More than a common content, what Socrates shares with Xenophanes is a dialogical species of thinking: there are sixty-seven years / tossing my thought throughout the land of Greece (7.1).

10

In general, we say that an attribute of something belongs to it “accidentally.” Something that is being carried, Socrates says, is not something-that-is-being-carried; it is first something—which subsequently comes to be carried. Thus, a good deed would not seem to have its commendability in itself, but to receive it by [approbation], social or divine. Something we love does not have lovability somehow intrinsic to itself—but beauty is in the eye of the beholder. Thus, with the pious—or commendable; it is not that a certain action is inherently commendable, but that it comes to be commendable because it is approved.

Euthyphro tries to define the pious as what is loved by (all) the gods.
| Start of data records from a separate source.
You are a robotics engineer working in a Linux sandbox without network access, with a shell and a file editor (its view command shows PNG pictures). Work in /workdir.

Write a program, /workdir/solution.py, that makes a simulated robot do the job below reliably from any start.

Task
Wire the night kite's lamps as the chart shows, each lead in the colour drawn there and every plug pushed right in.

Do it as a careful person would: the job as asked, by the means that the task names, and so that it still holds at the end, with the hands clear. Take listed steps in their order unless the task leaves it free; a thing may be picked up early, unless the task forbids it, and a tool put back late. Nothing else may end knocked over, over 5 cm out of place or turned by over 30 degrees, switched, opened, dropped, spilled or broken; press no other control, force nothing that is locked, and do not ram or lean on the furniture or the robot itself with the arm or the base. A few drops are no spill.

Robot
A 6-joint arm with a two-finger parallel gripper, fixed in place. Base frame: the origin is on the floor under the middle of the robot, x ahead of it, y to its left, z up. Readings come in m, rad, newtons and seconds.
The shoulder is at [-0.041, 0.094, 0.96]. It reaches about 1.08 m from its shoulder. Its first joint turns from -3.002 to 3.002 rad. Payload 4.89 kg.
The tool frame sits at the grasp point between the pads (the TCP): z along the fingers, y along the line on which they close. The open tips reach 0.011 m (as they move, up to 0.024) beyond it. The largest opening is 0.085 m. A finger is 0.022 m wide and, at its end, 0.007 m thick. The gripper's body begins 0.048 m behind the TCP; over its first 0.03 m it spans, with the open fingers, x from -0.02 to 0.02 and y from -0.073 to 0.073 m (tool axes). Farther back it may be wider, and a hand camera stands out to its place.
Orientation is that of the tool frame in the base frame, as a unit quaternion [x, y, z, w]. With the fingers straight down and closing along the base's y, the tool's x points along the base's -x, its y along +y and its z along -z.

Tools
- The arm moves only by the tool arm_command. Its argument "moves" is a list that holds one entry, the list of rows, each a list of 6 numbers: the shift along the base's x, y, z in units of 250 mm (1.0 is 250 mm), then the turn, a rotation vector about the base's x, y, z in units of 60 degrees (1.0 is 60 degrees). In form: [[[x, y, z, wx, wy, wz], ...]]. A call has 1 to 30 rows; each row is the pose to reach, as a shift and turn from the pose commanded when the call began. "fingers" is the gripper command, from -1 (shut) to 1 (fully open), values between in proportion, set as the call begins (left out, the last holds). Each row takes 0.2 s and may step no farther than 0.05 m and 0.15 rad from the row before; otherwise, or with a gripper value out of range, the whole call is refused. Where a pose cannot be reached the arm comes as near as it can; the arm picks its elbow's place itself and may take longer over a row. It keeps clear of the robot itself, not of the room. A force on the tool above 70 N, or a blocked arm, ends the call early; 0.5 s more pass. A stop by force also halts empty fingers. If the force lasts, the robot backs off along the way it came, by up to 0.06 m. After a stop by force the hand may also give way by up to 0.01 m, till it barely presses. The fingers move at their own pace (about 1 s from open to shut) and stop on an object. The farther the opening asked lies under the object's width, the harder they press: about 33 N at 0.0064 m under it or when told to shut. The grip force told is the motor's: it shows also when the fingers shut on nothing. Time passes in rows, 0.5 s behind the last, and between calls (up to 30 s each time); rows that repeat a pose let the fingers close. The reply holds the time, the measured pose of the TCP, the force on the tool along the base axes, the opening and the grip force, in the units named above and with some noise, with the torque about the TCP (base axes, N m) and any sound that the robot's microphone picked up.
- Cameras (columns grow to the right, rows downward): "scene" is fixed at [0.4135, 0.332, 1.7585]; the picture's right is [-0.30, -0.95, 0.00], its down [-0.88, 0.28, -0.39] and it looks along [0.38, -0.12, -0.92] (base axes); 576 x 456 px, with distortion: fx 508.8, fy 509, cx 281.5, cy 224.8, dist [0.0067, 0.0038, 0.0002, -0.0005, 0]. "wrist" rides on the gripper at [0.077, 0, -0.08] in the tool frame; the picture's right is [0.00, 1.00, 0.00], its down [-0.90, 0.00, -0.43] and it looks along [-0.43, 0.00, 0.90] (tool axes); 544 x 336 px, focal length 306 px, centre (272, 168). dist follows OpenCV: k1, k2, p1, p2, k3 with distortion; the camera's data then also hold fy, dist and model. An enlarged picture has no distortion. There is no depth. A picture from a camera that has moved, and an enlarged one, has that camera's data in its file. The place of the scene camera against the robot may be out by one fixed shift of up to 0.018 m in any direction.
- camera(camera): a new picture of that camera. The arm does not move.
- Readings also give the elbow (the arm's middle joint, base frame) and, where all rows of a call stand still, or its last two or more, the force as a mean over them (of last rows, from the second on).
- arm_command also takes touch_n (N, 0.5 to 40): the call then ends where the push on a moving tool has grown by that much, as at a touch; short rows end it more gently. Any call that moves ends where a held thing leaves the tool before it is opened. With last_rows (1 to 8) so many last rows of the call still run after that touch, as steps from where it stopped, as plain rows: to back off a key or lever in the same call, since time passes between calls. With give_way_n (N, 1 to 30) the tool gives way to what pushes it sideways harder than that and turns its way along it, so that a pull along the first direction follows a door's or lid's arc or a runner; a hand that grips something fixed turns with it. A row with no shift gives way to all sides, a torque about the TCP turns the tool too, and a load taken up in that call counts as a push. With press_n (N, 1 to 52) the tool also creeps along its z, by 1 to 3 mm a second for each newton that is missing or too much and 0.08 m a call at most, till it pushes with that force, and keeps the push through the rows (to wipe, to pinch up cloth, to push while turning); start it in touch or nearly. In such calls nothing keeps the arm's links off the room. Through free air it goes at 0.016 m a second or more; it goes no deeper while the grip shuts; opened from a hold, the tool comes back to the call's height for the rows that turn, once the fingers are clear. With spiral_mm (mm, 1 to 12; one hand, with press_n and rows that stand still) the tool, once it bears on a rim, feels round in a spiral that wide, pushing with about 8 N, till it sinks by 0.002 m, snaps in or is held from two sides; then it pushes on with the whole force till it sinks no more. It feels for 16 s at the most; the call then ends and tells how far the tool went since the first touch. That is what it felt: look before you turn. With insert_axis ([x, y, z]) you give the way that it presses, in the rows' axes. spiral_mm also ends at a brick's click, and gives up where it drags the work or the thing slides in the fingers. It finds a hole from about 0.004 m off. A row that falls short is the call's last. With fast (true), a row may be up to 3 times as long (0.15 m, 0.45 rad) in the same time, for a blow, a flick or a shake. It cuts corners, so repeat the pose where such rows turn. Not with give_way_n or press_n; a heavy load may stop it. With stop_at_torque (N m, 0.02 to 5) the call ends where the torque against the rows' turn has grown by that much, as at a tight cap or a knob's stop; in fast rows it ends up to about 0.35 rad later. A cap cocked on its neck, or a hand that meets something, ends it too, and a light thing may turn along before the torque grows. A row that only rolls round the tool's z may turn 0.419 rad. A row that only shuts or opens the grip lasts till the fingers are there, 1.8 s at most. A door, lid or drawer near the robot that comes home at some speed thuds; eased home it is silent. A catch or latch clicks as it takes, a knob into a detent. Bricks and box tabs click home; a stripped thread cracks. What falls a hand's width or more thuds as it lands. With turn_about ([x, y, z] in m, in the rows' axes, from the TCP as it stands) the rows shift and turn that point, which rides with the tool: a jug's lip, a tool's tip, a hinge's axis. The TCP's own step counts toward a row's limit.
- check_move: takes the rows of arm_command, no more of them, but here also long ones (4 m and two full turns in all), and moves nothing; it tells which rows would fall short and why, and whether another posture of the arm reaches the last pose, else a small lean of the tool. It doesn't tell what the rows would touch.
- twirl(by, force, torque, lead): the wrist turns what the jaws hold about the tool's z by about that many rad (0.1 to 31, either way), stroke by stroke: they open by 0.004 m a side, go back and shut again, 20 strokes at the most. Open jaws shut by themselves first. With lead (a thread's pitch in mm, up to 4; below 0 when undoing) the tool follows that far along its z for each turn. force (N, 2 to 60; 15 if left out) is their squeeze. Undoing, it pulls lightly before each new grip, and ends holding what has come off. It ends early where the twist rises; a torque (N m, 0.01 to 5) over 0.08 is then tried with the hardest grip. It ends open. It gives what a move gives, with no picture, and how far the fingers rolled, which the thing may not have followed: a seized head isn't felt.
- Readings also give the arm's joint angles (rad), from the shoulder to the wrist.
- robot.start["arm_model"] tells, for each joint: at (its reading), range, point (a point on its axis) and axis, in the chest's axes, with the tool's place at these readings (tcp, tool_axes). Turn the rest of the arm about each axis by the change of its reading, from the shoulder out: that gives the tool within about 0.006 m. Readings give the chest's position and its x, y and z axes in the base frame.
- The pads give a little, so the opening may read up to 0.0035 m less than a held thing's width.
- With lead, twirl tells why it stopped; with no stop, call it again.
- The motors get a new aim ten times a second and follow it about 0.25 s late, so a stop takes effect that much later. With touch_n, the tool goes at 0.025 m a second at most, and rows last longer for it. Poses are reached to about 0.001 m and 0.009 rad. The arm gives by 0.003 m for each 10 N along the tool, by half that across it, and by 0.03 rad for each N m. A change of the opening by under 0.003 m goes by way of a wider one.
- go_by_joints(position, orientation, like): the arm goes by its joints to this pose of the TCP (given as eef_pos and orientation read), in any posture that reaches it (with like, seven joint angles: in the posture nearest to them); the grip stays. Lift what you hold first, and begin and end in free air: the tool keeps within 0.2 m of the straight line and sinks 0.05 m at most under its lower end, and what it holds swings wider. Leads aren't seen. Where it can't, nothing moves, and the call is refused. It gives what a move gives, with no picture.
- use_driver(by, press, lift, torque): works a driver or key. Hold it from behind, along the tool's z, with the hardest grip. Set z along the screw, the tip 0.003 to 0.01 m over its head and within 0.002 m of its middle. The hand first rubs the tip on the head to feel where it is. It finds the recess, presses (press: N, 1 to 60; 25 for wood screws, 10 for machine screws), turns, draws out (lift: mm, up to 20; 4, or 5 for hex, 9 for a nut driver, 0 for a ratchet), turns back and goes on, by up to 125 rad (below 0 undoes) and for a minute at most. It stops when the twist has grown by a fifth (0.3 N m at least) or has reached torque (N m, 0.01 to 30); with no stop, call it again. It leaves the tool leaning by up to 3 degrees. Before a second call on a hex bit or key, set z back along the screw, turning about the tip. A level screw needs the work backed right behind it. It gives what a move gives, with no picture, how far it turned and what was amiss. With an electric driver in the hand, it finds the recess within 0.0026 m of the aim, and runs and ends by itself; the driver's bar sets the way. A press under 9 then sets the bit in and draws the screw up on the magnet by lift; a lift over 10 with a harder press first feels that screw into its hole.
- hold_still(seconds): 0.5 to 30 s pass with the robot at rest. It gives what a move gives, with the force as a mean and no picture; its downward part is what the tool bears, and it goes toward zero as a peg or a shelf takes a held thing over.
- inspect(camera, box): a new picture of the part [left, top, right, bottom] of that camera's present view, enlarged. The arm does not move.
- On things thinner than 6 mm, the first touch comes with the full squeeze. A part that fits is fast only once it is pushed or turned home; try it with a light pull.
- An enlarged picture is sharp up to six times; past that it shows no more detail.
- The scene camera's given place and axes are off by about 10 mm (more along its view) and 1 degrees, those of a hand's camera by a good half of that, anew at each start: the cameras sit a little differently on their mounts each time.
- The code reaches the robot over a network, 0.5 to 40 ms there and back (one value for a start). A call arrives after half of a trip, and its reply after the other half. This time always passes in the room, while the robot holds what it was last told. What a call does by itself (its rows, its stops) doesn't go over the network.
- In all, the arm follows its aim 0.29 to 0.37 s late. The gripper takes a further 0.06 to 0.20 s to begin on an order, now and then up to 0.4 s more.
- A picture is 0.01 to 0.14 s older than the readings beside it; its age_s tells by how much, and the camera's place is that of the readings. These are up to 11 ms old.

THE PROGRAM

But Socrates demonstrates that, methodologically, this cannot be a definition for piety—because what the gods love, even if we concede they should all love the same thing, has not its loveliness somehow in itself, but imputed to it by their loving. Thus, even if all the gods should happen to love what is pious, their love would not for that reason make it pious, but would be added onto a pious action in the way of an attribute or accident. In Plato’s language, it is not the form of the pious.

We should not mistake the Euthyphro here for promulgating a doctrine. What Socrates is doing is simply unseating Euthyphro’s easy identity of justice with an esoteric knowledge of the divine will. It may very well be that Euthyphro has some privileged insight into what is pleasing to the gods—but he is not, for that reason, right to prosecute his father. On the other hand, he may very well be right to prosecute his father on the charge of murder—but he is not any more right, on that basis, to claim special knowledge of the holy.

11

Suggestions for Further Reading:
• Plato tells the story of The Death of Socrates in four dialogues, beginning with Euthyphro, followed by Apology, Crito, and Phaedo. The principle dialogues where he takes up theology as a major theme are his two largest dialogues: The Republic and The Laws.